John Baskerville, Printer
The second was the creation of a woven mould John Baskerville, a Birmingham printer, who is more widely known for his Bakerville typeface these days than his printing. He wanted to improve the quality of his printing so he collaborated with James Whatman the Elder and developed a woven wire fabric to strain the fibres on, thus producing the first woven paper in 1757.




John Dickinson, Papermaker




The transition from hanging each separate sheet out to dry to creating a continuous roll began in 1809 when John Dickinson patented a machine where a wire-cloth covered cylinder revolved in the pulp suspension. The water drained away through the centre of the cylinder and a continuous layer of pulp was laid onto a felt covered roller (later replaced by a continuous felt passing round a roller) so that the sheets could be made to any length and cut to any size. Backed by George Longman, whose family controlled the Longman publishing firm, he established a number of paper mills in the south of England taking advantage of water for power and canals for transportation of his wears. Dickinson brands are still available today - Basildon Bond and Black and Red accounts books.

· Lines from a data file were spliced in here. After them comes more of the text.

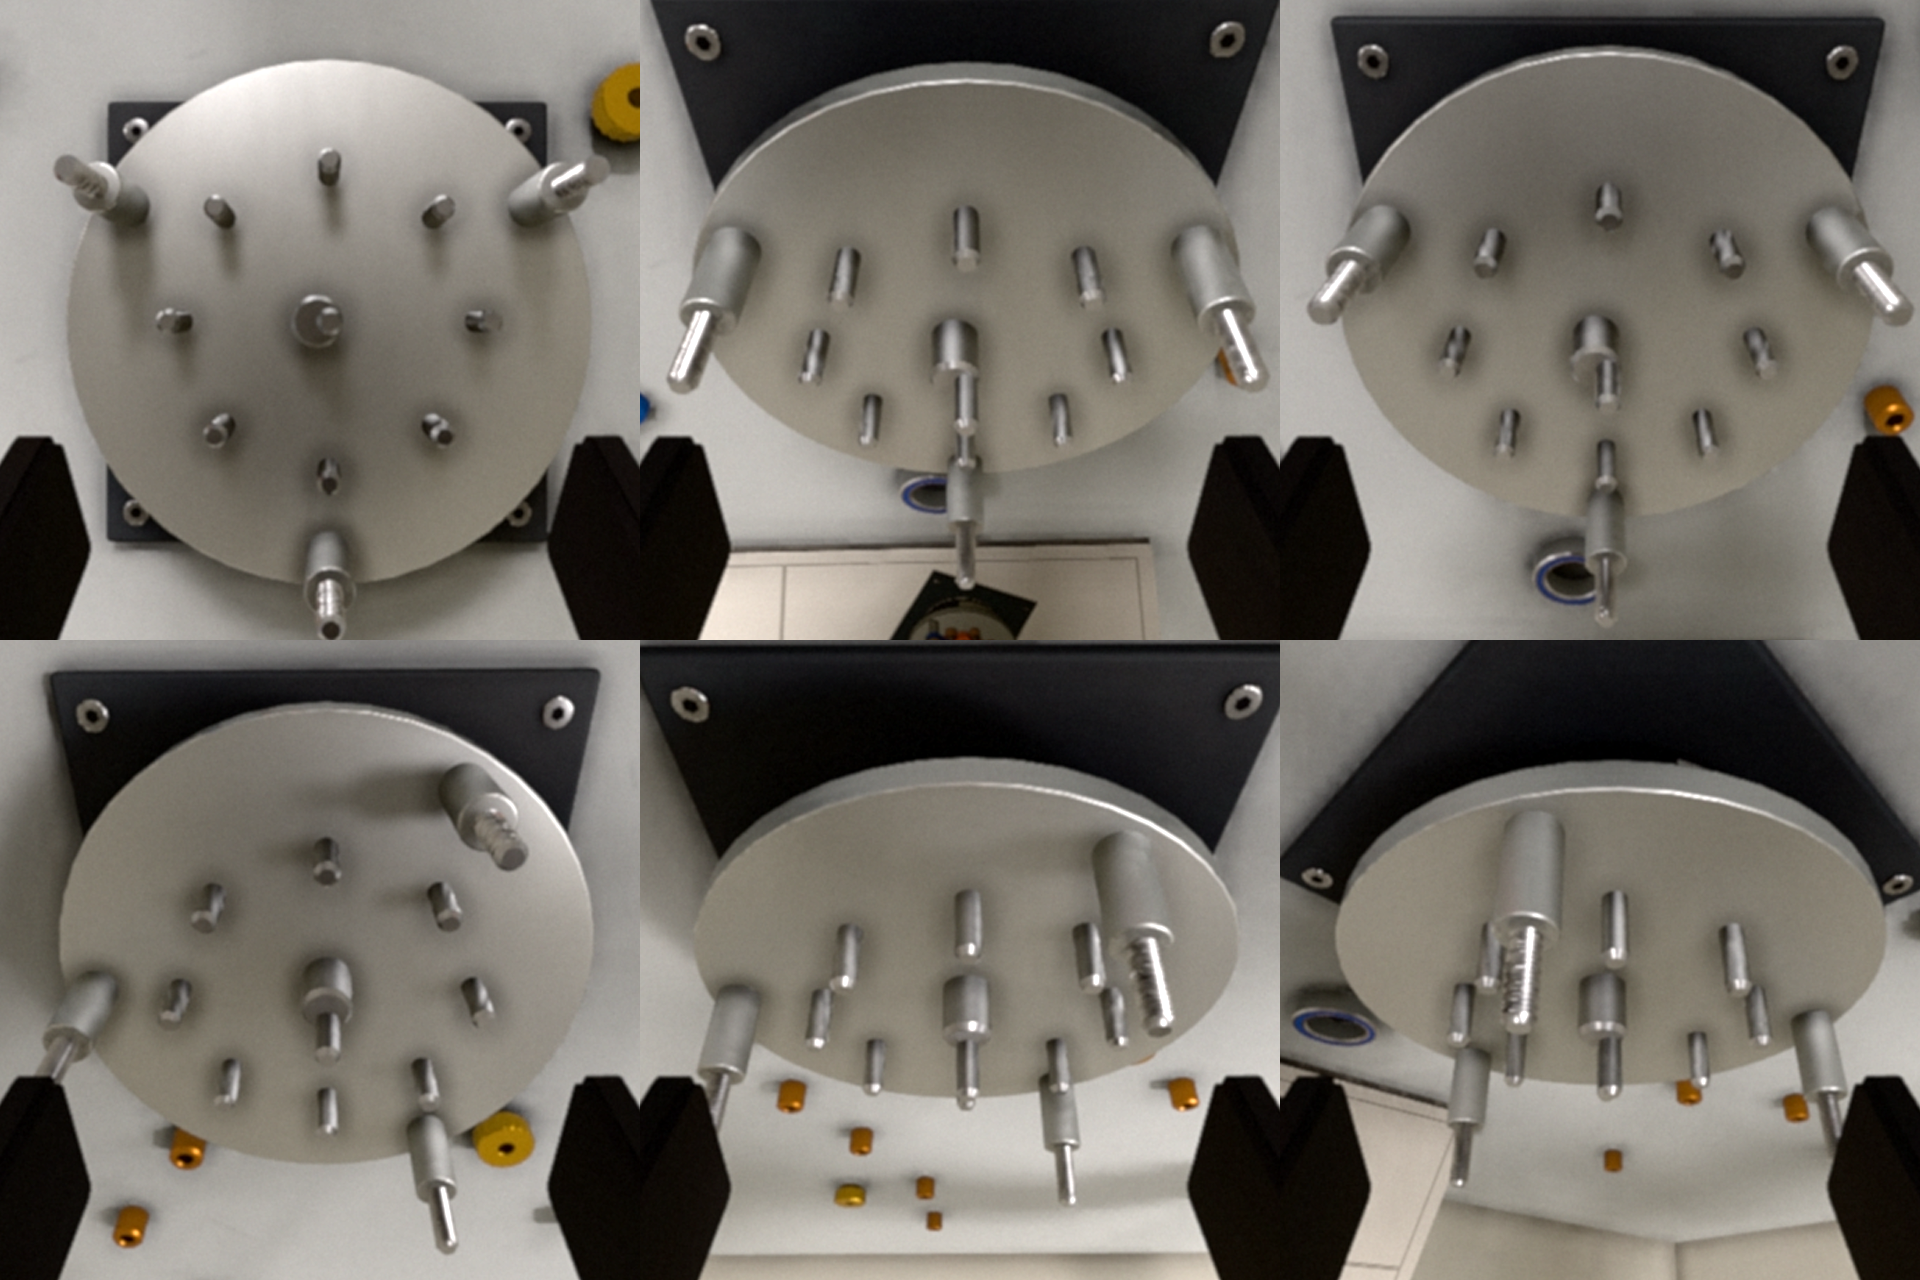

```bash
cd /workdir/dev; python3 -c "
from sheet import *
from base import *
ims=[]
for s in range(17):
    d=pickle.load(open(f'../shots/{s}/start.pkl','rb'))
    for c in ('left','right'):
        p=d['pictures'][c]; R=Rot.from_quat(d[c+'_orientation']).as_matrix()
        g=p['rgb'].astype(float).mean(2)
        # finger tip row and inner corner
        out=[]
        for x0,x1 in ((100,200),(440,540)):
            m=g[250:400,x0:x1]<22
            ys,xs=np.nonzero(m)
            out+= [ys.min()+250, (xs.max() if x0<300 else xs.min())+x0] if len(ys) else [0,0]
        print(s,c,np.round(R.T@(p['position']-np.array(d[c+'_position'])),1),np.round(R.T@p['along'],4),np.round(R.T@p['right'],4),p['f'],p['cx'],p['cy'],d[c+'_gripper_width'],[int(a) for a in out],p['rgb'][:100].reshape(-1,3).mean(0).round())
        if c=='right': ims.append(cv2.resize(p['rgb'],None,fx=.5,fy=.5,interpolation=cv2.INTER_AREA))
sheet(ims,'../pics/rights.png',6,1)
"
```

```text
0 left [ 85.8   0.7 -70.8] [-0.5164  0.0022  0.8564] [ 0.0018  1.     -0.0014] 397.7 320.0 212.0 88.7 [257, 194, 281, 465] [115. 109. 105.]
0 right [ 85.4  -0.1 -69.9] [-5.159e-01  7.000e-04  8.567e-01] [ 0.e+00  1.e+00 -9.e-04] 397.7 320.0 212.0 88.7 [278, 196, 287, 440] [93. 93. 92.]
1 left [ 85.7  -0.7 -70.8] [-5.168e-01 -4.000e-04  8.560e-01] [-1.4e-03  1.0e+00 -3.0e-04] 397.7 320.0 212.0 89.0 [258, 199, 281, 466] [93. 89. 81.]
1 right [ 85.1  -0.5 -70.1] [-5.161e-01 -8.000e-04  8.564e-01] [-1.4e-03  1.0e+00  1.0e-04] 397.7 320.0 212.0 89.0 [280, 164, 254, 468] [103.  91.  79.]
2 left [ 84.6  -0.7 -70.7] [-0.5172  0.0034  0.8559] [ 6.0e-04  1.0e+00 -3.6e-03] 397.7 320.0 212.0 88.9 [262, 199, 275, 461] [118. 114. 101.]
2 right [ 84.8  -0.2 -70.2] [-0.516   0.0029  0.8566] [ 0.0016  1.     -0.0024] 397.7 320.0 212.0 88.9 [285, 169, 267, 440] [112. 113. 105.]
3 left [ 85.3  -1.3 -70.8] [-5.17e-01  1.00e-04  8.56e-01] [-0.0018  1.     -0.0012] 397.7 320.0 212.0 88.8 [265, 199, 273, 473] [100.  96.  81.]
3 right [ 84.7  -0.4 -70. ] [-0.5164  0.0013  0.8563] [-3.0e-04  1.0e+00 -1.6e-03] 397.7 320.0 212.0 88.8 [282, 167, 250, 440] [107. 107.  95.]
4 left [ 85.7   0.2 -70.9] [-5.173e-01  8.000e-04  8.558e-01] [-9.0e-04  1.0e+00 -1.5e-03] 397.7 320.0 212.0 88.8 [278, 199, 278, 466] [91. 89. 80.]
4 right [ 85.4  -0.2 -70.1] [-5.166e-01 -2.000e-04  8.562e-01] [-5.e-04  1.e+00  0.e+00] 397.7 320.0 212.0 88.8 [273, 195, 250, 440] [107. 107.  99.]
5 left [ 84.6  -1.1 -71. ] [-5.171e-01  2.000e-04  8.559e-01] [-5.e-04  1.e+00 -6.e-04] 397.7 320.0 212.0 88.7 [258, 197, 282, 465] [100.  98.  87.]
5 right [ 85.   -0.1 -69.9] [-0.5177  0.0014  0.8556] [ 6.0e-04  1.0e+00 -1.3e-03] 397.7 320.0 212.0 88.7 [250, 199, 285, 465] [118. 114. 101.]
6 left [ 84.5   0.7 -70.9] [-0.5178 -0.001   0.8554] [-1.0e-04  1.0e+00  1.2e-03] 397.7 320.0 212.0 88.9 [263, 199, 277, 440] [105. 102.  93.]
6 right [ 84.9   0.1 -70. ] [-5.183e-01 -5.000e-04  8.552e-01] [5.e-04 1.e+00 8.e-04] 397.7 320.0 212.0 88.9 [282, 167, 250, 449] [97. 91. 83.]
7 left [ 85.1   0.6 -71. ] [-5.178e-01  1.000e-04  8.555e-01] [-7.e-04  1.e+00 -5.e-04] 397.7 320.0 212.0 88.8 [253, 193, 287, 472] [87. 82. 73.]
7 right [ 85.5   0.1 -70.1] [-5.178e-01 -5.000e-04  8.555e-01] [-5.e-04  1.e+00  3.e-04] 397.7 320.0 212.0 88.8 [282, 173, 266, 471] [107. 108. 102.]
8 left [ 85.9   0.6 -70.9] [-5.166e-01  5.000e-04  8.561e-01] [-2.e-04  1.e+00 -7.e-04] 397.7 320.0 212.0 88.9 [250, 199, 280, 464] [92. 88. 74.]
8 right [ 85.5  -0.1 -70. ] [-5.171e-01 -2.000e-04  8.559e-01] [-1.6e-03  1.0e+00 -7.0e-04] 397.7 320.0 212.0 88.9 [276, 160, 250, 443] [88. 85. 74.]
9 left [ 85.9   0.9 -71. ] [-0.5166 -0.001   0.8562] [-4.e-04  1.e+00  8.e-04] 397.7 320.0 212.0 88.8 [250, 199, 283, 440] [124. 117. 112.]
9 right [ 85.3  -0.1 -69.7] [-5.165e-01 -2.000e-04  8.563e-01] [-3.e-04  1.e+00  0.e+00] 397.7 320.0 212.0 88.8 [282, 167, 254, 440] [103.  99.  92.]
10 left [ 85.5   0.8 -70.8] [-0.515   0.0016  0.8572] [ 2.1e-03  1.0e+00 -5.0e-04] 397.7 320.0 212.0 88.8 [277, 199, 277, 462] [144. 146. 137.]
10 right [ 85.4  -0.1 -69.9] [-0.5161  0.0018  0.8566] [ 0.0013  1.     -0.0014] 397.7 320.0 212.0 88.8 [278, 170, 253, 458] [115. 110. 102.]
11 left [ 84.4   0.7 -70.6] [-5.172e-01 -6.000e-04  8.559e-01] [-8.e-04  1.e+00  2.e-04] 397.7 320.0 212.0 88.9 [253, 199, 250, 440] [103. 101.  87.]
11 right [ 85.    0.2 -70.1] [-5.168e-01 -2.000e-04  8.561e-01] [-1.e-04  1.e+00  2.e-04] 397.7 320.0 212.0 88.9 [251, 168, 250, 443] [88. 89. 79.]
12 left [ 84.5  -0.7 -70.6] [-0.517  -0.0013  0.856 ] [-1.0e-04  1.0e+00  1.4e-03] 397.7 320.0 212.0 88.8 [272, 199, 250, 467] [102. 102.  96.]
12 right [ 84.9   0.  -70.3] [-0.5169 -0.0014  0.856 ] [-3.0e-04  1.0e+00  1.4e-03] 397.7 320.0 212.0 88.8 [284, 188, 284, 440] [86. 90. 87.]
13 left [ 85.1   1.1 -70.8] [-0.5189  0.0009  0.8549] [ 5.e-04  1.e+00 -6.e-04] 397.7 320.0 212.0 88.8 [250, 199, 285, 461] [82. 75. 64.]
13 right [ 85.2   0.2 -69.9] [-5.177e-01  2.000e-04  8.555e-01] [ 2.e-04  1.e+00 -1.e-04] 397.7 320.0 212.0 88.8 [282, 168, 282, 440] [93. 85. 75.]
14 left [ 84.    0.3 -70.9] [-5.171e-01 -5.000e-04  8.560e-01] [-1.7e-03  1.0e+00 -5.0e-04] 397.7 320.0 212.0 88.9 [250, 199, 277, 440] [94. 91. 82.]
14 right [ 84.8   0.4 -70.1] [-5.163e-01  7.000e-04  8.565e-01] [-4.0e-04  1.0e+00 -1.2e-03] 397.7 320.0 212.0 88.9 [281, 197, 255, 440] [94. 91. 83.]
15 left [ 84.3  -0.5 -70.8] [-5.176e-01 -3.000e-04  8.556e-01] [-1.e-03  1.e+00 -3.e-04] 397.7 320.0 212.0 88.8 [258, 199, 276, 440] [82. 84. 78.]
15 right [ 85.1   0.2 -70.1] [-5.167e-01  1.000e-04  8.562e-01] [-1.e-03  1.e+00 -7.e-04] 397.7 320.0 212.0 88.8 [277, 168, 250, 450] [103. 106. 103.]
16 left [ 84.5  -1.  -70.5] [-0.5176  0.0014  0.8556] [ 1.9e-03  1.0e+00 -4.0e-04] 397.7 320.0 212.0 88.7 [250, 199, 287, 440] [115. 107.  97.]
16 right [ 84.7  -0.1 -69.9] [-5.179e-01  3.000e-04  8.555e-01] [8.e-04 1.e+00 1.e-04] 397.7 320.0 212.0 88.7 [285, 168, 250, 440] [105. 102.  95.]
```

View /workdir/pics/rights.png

Production was further enhanced in 1821 when T B Crompton patented a method of drying the paper continuously; using a woven fabric to hold the sheet against steam heated drying cylinders.

In 1850, Dickenson’s  company started mechanical envelope manufacturing, with gummed envelopes for the first time and they pioneered the production of window envelopes in 1929.

In America, Thomas Gilpin opened a mill in Brandywine, Maryland using the cylinder paper machine in 1817. This was the first machine paper mill in the US. This mill operated from 1809 to 1828.

Today paper is still made by hand for specialist purposes and as lovely gift wrapping.